Telling Tough Stories: Writing about Illness

Our culture is preoccupied with the restoration narrative, that comforting story in which the sick recover and return to being themselves or even discover a silver lining to illness and disability. What the restoration narrative leaves out is the story of chaos, chronicity, and nonconformity. It also leaves out humor, caregiving, advocacy, and the durability of love. Where some find victimhood, we hear the voices of survival. Please join us after the reading for a conversation about the challenges of writing about illness.


Suzanne Edison was a psychotherapist and movement educator for years but when her daughter developed a rare autoimmune disease, she turned her focus full time to writing, caring, and advocating for her child. She pioneered a writing workshop for parents whose kids live with chronic health issues at Seattle Children’s Hospital and taught writing to teens living with ongoing health issues at Odessa Brown clinic. The Body Lives Its Undoing, her recent chapbook, is a reflection in poetry and visual art about autoimmune disease, supported by the Benaroya Research Institute, Artist Trust, 4Culture, and Seattle City Artists. The Moth Eaten World was published in 2014. She teaches at Hugo House and is a 2019 Hedgebrook recipient.

Nic Masangkay writes poetry Buzzfeed claims “will leave you speechless.” Embraced by Seattle’s LGBTQ writing community as a teen, Nic has since gone on to perform locally and nationally in cities such as Portland, Los Angeles, and New York. Nic’s piece, “My Gender Is for Mothers,” originally written for the University of Washington’s The ____ Monologues, has been highlighted by College Unions Poetry Slam Invitational (CUPSI) 2013, Autostraddle, Buzzfeed, 18millionRising, and The Shade. Nic is currently writing and recording spoken word for their DARK AT DUSK: The Final Suicide project as part of their Artist Support Program residency at Jack Straw Cultural Center.

 

Susanne Paola Antonetta has published nonfiction, A Mind Apart: Travels in a Neurodiverse World and the environmental memoir Body Toxic, as well as many volumes of poetry, including The Lives of the Saints. Her most recent book, Make Me a Mother, is a study of adoption (W.W. Norton, 2014). Her work encompasses the environment, mental health and diversity, spirituality, the sciences, parenting, and other subjects. Grants and awards include a New York Times Notable Book, an American Book Award, Ken Johnson/NAMI award, best book of the year listings by Spirituality and HealthScience and Spirit, Amazon.com, and Library Journal, a Pushcart Prize, and grants from the NEA and other agencies.

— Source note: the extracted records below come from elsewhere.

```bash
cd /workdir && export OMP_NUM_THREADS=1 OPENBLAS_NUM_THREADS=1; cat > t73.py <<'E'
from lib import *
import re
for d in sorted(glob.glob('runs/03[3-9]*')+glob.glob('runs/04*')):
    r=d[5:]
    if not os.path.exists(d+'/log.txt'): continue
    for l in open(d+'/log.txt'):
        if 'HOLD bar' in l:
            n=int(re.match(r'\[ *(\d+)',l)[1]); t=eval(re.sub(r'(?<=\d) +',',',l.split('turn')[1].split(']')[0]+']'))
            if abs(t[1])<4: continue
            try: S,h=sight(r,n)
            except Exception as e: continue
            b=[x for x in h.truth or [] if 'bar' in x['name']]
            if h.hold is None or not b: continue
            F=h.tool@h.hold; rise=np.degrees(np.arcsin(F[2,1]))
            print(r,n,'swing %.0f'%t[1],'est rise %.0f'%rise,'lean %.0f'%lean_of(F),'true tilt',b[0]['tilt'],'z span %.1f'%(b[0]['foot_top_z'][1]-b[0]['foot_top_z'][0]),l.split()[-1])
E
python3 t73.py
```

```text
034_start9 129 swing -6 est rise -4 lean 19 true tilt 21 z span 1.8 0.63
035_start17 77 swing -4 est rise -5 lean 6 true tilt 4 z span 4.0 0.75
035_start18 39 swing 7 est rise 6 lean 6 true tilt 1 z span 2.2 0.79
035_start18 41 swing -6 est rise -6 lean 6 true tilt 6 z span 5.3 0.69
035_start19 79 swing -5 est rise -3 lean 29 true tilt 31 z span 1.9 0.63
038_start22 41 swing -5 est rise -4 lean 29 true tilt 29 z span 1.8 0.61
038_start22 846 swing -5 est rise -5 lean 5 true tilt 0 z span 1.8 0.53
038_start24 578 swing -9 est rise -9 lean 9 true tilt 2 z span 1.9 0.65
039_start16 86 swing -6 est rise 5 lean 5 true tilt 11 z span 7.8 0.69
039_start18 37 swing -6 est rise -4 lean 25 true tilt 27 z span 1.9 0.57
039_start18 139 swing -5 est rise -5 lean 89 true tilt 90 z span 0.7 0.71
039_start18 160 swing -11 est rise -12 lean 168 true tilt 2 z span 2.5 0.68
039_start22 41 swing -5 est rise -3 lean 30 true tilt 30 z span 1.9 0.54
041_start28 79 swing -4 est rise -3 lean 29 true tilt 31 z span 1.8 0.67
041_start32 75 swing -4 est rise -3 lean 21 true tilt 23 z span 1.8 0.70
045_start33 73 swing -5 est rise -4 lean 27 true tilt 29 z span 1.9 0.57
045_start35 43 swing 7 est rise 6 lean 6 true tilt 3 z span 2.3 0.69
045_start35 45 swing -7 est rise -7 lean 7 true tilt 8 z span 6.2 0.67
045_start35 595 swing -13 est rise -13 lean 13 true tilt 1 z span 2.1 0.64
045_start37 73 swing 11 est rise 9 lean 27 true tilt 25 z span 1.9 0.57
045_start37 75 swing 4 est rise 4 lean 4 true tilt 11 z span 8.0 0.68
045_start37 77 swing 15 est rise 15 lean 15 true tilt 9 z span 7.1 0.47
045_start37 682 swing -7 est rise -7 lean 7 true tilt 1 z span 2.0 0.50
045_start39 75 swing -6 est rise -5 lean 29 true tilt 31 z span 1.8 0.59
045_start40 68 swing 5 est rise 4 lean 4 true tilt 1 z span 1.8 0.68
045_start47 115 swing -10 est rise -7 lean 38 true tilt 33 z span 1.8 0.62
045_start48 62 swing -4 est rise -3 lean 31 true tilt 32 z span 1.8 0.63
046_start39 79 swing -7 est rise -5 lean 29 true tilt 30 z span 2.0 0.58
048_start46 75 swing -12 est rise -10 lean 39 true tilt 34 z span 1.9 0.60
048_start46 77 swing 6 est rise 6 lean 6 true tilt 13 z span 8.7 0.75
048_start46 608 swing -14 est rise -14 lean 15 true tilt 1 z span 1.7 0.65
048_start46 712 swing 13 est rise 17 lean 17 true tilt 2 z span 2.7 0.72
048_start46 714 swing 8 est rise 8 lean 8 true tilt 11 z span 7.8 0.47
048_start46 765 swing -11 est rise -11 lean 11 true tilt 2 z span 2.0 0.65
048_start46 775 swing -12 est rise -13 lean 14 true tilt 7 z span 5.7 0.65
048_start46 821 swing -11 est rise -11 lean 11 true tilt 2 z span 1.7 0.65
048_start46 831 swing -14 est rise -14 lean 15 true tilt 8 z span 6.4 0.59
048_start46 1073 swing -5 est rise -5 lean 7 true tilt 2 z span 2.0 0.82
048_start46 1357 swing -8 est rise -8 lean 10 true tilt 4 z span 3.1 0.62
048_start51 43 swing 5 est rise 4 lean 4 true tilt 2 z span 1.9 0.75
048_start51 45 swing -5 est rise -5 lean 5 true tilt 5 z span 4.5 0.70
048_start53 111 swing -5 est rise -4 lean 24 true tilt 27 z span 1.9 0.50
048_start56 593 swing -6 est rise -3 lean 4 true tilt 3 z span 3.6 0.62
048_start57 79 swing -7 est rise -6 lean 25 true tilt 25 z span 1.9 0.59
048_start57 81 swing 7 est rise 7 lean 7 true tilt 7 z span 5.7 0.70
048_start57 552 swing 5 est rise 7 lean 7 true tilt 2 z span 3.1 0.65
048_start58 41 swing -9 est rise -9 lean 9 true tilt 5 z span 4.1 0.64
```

Kathryn Trueblood has been awarded the Goldenberg Prize for Fiction and the Red Hen Press Short Story Award. Her work is situated firmly in the medical humanities. Her most recent book, Take Daily As Needed, treats parenting while chronically ill with the desperado humor the subject deserves (University of New Mexico Press, 2019). Her previous novel, The Baby Lottery, dealt with the repercussions of infertility in a female friend group (a Book Sense Pick in 2007). Her story collection, The Sperm Donor’s Daughter, takes a look at assisted reproduction and received a Special Mention for the Pushcart Prize in 2000. She is a professor of English at Western Washington University and a faculty member of The Red Badge Project.